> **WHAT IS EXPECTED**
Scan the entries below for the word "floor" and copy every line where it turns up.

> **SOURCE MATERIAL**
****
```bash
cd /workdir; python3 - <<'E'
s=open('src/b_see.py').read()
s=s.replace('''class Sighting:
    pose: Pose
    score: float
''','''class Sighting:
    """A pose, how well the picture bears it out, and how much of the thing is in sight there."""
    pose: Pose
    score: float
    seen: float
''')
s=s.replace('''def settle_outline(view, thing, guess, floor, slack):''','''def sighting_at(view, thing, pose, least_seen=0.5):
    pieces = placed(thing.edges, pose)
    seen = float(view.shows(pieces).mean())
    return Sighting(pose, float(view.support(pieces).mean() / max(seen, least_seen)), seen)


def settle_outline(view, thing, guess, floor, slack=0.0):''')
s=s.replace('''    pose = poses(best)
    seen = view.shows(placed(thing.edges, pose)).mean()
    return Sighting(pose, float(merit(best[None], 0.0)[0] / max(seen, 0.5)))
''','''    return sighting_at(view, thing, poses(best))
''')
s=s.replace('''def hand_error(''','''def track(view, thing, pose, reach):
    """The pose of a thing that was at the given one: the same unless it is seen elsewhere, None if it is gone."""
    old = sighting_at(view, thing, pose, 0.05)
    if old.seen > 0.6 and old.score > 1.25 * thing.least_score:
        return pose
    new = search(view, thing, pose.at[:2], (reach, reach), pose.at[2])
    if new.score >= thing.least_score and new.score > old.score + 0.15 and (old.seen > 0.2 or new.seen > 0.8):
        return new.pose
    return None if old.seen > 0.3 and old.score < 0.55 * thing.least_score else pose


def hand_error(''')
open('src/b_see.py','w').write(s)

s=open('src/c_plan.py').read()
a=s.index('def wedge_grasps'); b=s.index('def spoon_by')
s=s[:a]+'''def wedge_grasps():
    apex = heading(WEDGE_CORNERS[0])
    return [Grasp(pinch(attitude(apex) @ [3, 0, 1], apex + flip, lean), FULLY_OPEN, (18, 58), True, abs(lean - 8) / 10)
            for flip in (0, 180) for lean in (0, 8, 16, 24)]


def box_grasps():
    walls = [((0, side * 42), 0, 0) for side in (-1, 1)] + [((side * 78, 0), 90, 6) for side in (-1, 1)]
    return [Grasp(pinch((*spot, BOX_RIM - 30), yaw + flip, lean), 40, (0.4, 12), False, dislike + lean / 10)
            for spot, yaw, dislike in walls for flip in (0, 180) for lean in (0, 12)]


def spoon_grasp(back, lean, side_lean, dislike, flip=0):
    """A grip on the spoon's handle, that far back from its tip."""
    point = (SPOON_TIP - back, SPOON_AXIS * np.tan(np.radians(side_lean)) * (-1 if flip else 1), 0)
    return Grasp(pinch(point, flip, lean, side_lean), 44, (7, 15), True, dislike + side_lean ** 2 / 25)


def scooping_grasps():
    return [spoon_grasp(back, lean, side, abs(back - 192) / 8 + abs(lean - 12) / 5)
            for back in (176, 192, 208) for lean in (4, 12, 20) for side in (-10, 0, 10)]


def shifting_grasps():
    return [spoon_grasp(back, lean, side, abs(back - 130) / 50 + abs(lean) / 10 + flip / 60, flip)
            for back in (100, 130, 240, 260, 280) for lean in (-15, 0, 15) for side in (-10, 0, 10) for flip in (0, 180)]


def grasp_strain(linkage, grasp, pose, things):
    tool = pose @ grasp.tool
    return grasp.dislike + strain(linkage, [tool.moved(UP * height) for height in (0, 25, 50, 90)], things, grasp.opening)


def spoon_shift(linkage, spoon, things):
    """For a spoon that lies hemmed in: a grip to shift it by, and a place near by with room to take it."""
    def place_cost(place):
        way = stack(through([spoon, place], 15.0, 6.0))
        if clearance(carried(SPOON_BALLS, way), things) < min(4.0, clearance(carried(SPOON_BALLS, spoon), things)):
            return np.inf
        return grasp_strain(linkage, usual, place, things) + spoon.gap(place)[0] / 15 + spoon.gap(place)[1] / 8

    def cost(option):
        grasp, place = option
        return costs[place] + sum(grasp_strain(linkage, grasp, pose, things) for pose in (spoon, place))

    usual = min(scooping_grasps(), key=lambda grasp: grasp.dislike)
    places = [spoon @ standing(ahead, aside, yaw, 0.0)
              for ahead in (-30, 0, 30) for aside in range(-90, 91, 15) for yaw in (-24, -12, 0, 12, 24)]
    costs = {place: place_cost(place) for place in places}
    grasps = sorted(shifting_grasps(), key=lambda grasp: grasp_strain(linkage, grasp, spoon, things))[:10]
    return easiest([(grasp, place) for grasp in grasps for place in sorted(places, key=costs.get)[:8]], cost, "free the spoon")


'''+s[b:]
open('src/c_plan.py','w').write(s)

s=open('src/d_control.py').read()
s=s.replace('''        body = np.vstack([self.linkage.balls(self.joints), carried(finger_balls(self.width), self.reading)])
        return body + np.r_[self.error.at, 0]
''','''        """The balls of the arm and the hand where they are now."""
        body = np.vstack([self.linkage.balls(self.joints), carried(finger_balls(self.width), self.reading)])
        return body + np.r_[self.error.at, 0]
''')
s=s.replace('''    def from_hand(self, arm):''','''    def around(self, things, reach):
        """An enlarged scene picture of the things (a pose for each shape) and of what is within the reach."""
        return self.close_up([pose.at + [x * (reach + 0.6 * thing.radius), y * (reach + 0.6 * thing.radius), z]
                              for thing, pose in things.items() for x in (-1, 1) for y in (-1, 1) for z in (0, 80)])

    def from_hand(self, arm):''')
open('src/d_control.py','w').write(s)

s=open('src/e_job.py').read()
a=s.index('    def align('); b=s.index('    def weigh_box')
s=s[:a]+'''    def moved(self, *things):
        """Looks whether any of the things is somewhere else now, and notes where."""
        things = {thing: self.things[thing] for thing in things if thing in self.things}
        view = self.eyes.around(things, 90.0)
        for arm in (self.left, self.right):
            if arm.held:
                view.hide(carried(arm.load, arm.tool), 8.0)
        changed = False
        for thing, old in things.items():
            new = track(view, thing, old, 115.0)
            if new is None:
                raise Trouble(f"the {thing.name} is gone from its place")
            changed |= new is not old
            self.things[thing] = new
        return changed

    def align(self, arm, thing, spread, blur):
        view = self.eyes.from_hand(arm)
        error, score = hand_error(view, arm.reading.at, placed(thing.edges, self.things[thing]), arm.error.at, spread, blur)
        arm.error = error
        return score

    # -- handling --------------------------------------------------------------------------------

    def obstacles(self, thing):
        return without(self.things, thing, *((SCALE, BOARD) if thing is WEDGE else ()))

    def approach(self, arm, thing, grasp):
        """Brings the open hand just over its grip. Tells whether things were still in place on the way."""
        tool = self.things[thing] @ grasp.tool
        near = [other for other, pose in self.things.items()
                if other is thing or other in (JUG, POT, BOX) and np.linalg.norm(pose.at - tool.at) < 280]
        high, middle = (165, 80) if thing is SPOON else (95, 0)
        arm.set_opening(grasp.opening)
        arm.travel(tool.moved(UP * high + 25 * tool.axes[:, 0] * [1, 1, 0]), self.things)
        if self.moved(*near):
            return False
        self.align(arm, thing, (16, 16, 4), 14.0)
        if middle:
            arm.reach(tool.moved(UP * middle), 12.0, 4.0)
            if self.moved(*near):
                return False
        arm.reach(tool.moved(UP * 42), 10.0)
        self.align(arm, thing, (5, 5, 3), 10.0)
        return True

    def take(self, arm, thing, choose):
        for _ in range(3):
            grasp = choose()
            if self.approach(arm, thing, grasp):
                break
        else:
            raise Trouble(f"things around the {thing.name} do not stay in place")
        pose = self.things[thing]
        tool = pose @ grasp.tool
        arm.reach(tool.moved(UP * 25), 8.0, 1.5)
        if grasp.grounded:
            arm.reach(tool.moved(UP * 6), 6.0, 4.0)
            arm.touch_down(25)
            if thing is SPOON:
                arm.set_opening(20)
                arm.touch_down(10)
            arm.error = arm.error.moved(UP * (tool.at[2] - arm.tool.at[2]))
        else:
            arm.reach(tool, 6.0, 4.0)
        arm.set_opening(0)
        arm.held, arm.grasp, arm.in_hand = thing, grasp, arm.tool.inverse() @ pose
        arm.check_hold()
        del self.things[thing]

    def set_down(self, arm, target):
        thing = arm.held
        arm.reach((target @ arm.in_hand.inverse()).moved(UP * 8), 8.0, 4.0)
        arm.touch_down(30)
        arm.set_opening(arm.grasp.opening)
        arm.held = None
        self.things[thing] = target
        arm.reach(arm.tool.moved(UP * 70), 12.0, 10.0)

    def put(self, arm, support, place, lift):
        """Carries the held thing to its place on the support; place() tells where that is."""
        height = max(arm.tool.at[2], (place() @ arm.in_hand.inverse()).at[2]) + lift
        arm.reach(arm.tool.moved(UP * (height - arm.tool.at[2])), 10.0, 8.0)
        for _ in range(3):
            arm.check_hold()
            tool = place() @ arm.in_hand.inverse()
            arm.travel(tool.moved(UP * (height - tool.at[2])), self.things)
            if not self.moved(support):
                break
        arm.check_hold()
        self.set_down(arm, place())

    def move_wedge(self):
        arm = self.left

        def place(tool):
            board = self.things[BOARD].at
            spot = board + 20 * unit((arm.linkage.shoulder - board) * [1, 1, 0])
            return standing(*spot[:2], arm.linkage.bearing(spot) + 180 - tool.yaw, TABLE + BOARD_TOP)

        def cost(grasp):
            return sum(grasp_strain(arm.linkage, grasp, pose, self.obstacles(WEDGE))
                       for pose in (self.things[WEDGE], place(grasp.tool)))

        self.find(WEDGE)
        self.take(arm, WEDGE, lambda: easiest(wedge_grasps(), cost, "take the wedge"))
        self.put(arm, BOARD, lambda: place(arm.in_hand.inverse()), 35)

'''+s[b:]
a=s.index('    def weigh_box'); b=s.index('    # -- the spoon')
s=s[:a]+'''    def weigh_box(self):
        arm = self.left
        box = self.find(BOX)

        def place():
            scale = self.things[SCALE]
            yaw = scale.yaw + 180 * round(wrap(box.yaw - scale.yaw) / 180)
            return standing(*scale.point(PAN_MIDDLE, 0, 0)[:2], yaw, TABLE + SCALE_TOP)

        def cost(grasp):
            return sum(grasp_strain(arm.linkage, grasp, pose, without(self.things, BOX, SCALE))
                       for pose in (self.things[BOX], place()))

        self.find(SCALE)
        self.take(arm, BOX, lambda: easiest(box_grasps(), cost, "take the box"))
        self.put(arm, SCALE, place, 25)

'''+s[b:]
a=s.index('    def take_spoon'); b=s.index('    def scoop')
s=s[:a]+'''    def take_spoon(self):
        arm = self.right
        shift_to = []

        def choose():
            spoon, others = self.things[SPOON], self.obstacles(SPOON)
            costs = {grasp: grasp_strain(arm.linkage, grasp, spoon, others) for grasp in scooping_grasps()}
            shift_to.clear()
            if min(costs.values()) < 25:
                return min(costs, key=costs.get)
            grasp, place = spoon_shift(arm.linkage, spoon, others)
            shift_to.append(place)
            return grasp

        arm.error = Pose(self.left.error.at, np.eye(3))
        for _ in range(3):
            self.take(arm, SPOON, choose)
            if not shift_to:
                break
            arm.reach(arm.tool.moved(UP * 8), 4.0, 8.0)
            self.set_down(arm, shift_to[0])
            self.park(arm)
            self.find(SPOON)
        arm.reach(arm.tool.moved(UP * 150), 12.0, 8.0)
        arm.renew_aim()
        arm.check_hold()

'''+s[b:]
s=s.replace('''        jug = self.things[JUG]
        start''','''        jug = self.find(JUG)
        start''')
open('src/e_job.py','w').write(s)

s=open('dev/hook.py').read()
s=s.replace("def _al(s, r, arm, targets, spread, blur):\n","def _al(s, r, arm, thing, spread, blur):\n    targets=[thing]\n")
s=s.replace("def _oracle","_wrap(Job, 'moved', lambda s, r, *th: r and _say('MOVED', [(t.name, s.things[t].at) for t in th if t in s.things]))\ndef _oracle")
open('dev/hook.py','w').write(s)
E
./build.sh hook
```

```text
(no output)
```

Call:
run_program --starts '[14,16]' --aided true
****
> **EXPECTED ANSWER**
s=s.replace('''def settle_outline(view, thing, guess, floor, slack):''','''def sighting_at(view, thing, pose, least_seen=0.5):
def settle_outline(view, thing, guess, floor, slack=0.0):''')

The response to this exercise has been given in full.